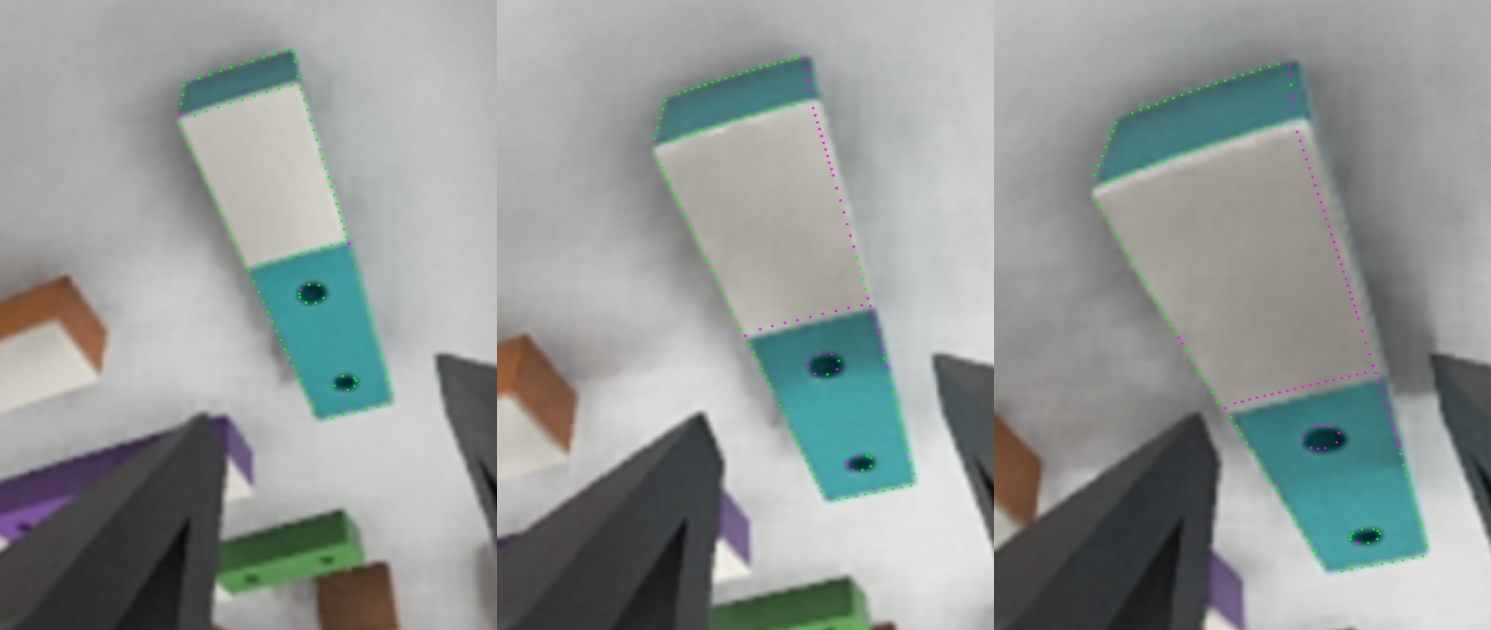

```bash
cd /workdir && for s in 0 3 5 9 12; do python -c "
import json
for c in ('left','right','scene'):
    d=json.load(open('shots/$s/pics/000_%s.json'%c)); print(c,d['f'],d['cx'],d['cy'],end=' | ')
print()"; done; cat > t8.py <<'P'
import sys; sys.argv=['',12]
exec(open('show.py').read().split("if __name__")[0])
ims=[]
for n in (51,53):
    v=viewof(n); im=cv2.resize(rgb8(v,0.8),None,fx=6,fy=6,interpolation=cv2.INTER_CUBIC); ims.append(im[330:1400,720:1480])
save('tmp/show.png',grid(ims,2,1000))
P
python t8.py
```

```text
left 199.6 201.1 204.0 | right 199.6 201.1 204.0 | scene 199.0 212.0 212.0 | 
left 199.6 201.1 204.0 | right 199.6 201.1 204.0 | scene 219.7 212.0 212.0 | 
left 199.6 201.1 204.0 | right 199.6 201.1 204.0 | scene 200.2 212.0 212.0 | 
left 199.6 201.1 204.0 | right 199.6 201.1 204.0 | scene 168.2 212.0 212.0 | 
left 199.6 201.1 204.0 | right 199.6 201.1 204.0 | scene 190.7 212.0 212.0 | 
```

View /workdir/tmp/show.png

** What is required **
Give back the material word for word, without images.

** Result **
```bash
cd /workdir && for s in 0 3 5 9 12; do python -c "
import json
for c in ('left','right','scene'):
    d=json.load(open('shots/$s/pics/000_%s.json'%c)); print(c,d['f'],d['cx'],d['cy'],end=' | ')
print()"; done; cat > t8.py <<'P'
import sys; sys.argv=['',12]
exec(open('show.py').read().split("if __name__")[0])
ims=[]
for n in (51,53):
    v=viewof(n); im=cv2.resize(rgb8(v,0.8),None,fx=6,fy=6,interpolation=cv2.INTER_CUBIC); ims.append(im[330:1400,720:1480])
save('tmp/show.png',grid(ims,2,1000))
P
python t8.py
```

```text
left 199.6 201.1 204.0 | right 199.6 201.1 204.0 | scene 199.0 212.0 212.0 | 
left 199.6 201.1 204.0 | right 199.6 201.1 204.0 | scene 219.7 212.0 212.0 | 
left 199.6 201.1 204.0 | right 199.6 201.1 204.0 | scene 200.2 212.0 212.0 | 
left 199.6 201.1 204.0 | right 199.6 201.1 204.0 | scene 168.2 212.0 212.0 | 
left 199.6 201.1 204.0 | right 199.6 201.1 204.0 | scene 190.7 212.0 212.0 | 
```

View /workdir/tmp/show.png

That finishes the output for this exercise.